No Tax Deduction for Self-Serving Charity

     CHICAGO (CN) – A Wisconsin couple who wanted to demolish their home, but instead let the fire department burn it down for a training exercise, cannot claim a tax deduction, the 7th Circuit ruled.



     Theodore Rolfs and his wife, Julia Gallagher, bought a 3-acre property in Chenequa, Wis., but wanted to demolish the existing house and build anew. The couple donated the house so a local fire department could burn it down for a training exercise.
     The Rolfs wrote off the transaction as a charitable donation on their 1998 tax return, claiming a $76,000 deduction. But the Internal Revenue Service raised a red flag, finding that the value of the donation did not exceed the substantial benefit they received – demolition of the unwanted house.
     Ultimately the tax court found that the Rolfs would have had to pay between $10,000 and $15,000 to bulldoze the house. The Rolfs appealed to the 7th Circuit but found no sympathy.
     “The decisive legal principle for the tax court and for us is the common-sense requirement that the fair market valuation of donated property must take into account conditions on the donation that affect the market value of the donated property,” Judge David Hamilton wrote for a three-member panel.
     The Rolfs appraiser utilized a “before-and-after” method of evaluation in determining the deduction value. Their appraiser found that the property with house totaled $675,000 in value. The land alone represented $599,000 of the price. Calculating the value of the house alone when donated to the fire department at $76,000 and at zero once burned, the Rolfs arrived at their deduction figure.
     This approach was less persuasive than the “comparable sales” evaluation method proposed by the IRS. Comparable sales would be best estimated by looking at house purchases where a buyer wanted the house moved to another piece of land, the court said. Expert house movers determined that the home would be of little to no value if moved, because of its modest nature in an otherwise wealthy neighborhood.
     “The IRS argued that since the house would have had negligible value if sold and moved away, the house must also have negligible value if sold under the condition that it be burned down,” Hamilton summarized.
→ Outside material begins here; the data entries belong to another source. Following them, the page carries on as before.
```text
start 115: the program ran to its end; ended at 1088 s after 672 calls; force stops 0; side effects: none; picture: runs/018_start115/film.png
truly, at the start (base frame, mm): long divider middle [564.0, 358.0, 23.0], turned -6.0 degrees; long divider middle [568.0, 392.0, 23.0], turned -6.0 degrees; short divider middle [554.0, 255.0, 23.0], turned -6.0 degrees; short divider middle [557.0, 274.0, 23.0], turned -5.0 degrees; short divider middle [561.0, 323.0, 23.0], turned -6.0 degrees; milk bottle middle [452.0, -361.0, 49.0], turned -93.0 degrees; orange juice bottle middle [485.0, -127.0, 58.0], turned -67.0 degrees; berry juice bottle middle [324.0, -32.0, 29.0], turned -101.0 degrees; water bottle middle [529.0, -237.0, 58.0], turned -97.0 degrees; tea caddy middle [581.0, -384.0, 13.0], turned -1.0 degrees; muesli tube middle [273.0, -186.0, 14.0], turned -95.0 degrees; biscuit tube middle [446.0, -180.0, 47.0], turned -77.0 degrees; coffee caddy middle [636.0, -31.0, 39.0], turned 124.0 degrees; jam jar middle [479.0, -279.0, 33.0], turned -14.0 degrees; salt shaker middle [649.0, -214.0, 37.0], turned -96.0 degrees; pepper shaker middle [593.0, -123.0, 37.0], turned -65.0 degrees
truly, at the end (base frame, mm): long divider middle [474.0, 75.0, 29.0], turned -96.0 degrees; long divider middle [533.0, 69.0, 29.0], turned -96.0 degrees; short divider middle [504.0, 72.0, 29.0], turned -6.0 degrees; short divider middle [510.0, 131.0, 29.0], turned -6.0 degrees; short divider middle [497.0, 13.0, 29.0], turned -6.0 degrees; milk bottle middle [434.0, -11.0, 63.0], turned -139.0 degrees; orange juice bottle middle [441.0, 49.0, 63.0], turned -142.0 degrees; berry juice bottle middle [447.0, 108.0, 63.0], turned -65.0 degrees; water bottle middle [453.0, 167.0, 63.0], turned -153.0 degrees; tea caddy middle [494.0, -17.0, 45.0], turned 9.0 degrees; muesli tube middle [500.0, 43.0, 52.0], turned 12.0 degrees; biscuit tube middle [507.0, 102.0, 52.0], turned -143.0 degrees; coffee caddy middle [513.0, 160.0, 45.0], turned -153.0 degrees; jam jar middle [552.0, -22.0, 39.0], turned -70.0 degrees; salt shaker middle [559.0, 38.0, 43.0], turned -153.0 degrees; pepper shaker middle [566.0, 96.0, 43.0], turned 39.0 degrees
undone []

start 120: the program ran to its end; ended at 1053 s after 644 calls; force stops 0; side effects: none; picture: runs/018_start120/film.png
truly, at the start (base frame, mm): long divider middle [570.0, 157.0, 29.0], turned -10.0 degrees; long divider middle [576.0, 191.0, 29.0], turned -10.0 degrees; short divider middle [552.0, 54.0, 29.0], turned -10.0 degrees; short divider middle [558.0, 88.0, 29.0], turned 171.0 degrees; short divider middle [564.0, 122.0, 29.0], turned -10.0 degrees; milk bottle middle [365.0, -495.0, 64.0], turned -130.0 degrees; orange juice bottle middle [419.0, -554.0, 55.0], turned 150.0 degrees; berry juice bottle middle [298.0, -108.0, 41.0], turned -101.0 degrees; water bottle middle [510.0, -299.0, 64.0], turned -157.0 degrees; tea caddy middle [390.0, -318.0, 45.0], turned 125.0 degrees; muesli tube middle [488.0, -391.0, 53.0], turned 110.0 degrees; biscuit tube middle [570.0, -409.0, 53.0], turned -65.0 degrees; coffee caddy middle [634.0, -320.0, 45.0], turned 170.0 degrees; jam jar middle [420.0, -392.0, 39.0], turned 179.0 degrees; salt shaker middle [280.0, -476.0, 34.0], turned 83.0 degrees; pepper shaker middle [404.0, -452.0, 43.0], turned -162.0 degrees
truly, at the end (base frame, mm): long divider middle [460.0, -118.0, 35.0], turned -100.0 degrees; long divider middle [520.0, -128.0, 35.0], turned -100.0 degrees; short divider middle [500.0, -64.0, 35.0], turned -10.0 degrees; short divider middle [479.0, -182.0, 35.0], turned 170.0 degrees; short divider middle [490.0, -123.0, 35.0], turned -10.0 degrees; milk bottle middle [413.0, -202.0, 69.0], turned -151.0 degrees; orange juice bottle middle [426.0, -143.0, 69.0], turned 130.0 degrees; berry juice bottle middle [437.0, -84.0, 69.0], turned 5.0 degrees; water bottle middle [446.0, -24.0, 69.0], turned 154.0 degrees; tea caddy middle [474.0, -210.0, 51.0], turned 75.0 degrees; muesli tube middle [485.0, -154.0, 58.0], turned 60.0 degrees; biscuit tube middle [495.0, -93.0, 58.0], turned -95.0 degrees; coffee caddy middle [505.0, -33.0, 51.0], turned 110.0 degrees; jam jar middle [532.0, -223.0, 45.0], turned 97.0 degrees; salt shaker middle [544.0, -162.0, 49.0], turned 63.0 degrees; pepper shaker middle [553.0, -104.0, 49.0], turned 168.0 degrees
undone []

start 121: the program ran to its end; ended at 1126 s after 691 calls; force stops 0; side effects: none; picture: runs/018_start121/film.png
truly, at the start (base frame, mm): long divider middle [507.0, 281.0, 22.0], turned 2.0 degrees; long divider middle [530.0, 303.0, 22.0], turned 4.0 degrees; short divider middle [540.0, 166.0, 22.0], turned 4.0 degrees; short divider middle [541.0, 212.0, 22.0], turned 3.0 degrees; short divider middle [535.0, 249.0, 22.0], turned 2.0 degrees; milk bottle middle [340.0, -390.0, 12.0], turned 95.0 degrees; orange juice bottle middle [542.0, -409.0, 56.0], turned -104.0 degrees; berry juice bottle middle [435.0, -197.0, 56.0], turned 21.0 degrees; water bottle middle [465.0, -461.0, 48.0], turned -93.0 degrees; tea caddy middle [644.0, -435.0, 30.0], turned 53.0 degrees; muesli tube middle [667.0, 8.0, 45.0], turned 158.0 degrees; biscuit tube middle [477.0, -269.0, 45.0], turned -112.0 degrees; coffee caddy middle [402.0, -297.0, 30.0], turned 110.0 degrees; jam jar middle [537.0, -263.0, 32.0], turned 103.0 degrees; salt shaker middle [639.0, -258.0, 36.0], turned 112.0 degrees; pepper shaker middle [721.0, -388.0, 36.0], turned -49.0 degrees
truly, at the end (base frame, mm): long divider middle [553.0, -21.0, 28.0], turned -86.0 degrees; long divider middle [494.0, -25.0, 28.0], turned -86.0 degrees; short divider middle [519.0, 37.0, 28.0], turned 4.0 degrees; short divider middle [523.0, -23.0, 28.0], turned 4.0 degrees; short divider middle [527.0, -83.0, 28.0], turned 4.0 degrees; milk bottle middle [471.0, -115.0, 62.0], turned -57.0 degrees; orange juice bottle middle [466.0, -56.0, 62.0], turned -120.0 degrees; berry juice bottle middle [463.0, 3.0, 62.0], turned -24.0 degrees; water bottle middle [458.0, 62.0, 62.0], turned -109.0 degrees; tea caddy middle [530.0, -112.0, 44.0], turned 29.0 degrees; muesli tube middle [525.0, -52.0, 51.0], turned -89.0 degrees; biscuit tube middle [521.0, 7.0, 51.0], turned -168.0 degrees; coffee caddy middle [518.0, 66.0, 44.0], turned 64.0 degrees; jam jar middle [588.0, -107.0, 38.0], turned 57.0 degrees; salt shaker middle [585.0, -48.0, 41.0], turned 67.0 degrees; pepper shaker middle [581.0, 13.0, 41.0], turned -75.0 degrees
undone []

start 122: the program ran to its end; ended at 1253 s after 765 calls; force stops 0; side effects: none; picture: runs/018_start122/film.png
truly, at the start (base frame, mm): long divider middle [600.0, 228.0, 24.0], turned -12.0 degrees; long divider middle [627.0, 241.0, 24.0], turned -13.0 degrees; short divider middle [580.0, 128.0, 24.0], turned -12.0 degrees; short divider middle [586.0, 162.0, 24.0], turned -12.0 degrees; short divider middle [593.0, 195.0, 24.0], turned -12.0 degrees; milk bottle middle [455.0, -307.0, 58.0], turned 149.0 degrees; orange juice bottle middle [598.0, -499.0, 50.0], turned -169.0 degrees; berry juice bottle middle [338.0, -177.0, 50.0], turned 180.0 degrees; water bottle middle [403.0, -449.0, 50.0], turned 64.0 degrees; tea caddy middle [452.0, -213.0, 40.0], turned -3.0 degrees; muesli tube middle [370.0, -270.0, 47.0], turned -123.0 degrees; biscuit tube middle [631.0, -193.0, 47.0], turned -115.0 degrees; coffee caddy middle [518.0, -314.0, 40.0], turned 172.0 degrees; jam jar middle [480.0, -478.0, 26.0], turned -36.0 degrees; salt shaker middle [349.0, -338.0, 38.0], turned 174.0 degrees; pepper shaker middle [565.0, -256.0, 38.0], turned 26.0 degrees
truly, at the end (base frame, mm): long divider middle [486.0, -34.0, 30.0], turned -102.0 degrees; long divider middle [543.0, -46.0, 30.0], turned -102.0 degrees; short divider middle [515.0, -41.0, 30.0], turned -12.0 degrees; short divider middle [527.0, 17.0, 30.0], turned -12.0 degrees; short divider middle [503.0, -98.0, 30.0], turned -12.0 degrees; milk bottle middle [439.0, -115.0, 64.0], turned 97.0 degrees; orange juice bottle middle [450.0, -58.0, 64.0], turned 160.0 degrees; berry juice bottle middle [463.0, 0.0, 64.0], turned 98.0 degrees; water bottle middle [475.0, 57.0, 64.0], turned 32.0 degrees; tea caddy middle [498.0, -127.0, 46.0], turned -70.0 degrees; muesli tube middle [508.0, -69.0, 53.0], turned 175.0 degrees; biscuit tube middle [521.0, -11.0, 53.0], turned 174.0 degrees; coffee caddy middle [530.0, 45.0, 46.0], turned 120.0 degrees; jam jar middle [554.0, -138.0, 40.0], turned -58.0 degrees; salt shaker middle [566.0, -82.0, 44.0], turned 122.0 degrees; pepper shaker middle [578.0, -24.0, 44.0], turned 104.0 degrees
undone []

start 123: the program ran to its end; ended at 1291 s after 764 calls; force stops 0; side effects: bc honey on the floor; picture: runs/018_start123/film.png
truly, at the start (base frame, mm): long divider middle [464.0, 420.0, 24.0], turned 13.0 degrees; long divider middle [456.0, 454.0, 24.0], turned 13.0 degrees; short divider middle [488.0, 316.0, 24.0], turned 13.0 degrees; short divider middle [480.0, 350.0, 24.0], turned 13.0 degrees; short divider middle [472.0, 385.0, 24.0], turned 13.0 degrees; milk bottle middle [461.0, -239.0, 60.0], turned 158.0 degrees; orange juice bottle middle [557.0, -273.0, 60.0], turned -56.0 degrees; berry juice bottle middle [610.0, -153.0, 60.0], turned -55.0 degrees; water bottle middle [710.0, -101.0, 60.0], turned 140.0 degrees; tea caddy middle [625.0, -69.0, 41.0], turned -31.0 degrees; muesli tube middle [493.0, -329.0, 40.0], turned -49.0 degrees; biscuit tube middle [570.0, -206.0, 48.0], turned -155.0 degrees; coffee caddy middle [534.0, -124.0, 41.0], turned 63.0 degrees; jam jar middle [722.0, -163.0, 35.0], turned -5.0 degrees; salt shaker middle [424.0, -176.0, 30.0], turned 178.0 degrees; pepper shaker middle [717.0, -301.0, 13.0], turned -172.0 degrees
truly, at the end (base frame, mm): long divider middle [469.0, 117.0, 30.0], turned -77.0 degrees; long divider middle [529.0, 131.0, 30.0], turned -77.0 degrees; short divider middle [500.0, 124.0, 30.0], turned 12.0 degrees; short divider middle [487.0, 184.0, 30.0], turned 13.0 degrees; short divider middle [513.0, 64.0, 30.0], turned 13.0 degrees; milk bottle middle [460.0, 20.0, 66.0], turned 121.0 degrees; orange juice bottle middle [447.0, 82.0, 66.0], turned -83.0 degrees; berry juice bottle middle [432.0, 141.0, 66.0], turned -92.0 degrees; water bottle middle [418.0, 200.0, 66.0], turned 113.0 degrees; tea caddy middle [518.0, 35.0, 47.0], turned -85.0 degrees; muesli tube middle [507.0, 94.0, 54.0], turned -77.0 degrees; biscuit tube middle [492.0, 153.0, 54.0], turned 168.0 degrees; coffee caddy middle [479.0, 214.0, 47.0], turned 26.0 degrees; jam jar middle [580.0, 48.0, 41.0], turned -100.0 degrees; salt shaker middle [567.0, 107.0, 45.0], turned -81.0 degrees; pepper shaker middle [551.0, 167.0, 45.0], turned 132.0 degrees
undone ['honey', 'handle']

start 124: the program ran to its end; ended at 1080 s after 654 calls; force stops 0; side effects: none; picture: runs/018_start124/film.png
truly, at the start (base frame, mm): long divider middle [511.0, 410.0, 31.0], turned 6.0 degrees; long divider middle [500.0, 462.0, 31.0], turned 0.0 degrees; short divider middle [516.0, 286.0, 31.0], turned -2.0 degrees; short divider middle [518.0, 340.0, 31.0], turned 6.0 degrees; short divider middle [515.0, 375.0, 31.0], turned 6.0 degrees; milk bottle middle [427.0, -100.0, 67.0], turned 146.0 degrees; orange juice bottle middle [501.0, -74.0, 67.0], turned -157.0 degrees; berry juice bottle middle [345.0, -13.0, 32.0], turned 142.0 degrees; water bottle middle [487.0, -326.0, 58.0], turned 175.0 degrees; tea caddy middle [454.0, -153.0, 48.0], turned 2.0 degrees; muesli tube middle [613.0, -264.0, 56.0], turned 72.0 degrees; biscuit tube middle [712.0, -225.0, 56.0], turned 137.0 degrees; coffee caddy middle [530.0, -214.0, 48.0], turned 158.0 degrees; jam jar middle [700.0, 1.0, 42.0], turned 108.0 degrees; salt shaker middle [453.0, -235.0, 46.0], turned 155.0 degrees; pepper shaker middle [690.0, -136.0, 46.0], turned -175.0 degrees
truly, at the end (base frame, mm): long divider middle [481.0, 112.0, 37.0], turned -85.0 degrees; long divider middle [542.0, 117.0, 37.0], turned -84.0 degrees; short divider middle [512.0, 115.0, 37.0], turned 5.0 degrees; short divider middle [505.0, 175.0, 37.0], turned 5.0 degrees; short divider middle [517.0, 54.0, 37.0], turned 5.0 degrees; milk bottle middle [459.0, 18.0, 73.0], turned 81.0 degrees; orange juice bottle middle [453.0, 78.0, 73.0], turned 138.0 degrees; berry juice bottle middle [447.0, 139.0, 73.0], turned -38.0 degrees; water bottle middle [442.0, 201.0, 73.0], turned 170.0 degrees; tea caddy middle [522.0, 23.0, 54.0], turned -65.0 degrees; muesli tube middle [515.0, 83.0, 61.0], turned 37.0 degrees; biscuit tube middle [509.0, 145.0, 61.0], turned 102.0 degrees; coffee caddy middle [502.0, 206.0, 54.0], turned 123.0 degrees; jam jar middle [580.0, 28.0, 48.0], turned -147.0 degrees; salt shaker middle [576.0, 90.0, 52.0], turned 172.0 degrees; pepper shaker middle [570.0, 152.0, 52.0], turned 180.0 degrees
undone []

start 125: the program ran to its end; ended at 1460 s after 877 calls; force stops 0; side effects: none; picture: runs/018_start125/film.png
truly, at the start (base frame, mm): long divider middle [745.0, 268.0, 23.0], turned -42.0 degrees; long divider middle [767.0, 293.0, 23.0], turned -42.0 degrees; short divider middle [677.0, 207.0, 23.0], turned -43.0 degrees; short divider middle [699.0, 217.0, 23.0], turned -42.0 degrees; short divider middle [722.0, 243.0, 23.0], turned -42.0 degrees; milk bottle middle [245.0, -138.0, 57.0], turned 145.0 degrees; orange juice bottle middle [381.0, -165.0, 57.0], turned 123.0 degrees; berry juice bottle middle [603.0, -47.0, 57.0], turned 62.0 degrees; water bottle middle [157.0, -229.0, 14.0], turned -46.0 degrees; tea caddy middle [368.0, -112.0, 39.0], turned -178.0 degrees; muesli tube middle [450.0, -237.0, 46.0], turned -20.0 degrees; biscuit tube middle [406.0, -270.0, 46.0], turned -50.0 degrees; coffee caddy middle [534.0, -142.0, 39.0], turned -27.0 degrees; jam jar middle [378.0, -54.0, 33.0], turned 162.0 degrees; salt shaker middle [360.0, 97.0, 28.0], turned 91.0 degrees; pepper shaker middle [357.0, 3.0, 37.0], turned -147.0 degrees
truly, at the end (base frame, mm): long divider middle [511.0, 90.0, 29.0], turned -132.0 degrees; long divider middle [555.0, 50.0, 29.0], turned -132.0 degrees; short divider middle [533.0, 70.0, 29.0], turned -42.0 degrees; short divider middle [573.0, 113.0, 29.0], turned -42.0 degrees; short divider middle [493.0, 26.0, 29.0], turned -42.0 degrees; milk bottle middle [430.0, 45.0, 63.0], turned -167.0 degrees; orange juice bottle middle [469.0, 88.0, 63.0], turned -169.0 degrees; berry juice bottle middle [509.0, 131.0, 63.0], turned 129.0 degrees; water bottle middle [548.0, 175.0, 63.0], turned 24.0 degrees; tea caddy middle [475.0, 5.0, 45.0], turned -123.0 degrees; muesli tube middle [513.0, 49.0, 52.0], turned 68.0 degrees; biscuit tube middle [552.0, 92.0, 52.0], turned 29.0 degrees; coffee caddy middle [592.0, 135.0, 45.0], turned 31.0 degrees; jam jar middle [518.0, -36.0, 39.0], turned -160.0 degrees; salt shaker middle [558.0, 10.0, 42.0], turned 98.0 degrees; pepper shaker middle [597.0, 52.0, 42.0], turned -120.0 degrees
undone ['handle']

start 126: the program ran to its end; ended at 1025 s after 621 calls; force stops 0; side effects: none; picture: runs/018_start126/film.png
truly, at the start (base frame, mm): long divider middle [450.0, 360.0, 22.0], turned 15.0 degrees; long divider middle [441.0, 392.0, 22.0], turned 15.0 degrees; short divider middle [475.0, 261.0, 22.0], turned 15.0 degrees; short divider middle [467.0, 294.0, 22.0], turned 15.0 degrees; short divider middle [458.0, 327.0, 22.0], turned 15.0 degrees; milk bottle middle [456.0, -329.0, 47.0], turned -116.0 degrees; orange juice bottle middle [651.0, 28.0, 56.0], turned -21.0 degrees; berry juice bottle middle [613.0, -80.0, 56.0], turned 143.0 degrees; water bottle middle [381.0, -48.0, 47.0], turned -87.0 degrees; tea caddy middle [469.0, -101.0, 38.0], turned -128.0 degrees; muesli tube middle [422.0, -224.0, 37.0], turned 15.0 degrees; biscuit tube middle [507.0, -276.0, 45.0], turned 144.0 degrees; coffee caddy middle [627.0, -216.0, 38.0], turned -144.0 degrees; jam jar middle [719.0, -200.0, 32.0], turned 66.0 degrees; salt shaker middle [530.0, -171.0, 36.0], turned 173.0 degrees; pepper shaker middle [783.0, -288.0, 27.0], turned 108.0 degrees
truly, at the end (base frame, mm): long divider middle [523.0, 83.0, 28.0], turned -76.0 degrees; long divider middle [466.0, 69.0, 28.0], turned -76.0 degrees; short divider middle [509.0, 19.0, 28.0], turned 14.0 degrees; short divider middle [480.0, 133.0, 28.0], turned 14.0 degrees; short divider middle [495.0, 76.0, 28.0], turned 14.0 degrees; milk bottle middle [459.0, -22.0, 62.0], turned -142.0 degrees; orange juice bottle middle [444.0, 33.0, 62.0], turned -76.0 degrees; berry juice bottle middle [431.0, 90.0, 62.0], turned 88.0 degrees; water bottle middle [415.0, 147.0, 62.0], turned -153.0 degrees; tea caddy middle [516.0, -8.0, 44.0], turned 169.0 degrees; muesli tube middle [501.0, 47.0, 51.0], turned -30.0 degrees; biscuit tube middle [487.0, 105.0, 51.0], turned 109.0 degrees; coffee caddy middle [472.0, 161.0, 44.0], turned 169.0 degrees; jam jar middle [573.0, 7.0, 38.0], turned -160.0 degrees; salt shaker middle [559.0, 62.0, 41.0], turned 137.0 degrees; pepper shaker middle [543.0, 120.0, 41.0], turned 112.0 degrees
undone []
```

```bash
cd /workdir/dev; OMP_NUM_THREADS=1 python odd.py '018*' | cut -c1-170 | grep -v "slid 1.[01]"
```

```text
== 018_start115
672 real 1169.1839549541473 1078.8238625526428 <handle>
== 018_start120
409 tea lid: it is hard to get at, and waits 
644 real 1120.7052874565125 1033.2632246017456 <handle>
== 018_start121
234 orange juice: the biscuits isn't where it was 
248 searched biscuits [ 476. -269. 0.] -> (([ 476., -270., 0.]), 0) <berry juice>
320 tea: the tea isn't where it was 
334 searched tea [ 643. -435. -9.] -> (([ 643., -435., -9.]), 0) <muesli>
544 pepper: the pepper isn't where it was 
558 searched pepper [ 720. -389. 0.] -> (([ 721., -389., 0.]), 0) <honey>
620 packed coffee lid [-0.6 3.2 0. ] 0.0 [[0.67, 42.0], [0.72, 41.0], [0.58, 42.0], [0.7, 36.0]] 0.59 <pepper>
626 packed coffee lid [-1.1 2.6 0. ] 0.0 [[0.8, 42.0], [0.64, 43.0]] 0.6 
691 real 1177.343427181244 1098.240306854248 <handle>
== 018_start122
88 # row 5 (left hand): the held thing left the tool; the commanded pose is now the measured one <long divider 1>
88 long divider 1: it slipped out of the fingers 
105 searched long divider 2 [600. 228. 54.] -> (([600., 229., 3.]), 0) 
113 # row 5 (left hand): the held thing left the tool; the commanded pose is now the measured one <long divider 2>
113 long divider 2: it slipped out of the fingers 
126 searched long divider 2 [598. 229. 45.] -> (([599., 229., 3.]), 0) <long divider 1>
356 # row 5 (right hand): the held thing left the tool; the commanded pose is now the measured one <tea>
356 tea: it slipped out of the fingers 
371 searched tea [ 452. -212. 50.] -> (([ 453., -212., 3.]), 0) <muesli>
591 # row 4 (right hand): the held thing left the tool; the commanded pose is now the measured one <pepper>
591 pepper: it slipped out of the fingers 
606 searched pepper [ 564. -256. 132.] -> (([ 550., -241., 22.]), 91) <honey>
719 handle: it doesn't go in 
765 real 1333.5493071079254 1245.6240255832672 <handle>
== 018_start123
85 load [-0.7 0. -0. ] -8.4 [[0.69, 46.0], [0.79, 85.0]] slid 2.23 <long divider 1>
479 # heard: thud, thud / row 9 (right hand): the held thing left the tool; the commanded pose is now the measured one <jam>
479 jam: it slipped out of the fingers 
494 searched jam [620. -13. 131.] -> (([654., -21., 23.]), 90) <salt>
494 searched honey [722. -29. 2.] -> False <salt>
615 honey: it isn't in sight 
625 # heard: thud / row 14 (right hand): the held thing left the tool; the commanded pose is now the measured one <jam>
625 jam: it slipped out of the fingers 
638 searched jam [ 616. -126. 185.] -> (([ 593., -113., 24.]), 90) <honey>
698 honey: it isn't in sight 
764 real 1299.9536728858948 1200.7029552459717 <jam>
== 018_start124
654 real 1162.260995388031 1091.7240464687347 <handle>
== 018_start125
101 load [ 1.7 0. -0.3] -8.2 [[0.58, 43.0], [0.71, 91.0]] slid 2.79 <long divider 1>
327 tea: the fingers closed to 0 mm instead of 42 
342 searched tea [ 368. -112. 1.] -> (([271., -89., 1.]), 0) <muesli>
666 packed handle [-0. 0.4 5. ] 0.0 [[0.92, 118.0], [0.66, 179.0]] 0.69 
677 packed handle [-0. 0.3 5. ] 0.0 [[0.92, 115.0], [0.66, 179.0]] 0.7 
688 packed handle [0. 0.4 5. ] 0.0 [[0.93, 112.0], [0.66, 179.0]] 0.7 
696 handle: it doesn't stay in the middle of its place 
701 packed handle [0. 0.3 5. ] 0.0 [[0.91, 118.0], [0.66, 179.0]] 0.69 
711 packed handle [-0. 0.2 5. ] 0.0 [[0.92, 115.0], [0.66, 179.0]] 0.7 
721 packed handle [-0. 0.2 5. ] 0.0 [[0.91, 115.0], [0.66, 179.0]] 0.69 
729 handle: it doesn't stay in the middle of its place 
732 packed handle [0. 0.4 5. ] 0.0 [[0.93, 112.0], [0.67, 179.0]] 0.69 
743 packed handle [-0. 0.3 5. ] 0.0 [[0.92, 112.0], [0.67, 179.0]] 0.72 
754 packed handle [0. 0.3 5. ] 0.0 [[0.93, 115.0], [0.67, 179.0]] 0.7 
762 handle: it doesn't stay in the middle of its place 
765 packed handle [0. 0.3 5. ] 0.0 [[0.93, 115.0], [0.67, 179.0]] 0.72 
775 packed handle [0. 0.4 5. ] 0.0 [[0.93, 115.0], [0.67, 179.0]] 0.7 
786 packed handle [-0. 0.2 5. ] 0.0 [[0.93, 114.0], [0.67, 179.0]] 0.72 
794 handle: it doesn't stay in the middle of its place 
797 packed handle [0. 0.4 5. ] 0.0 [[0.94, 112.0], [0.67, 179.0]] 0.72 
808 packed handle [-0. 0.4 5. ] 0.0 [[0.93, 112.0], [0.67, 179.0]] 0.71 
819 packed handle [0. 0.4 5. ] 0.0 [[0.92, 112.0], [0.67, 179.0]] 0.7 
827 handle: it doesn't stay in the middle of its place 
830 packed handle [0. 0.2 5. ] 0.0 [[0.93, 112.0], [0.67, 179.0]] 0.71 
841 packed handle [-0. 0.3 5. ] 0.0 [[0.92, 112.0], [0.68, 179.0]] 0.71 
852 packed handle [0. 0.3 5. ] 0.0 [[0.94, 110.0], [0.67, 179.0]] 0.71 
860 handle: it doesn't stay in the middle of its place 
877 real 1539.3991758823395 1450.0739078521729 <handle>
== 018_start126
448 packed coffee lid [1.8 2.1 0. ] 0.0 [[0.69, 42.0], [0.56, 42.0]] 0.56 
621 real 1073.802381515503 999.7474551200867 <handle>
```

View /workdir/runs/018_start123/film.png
     Though all parties agreed that the house had a $76,000 value before it was burned down, no portion of that value was transmitted to the fire department in the donation because of the burn-down condition, the court ruled.
     “By deciding to destroy the house and then making that demolition a condition of their gift, the taxpayers themselves became responsible for that decrease in value, even if the fire department provided the mechanism to accomplish it,” Hamilton wrote. “None of the value of the house, as a house, was actually given away.”
     The Rolfs also donated $1,000 to the fire department to help cover training costs, which could possibly be treated as payment for demolition services and further disqualify the donation, the court noted. Since the IRS declined to raise that issue, however, the 7th Circuit ignored the question as well.
     “We ascribe no sinister motives to the Rolfs in seeking this deduction, who could reasonably rely upon [circuit precedent] to conclude that their proposed valuation might be allowed,” Hamilton wrote. “A brief look at Google uncovers news stories about similar donations and attempted donations by an ESPN commentator, a former Oregon gubernatorial candidate, and a New York investment banker.”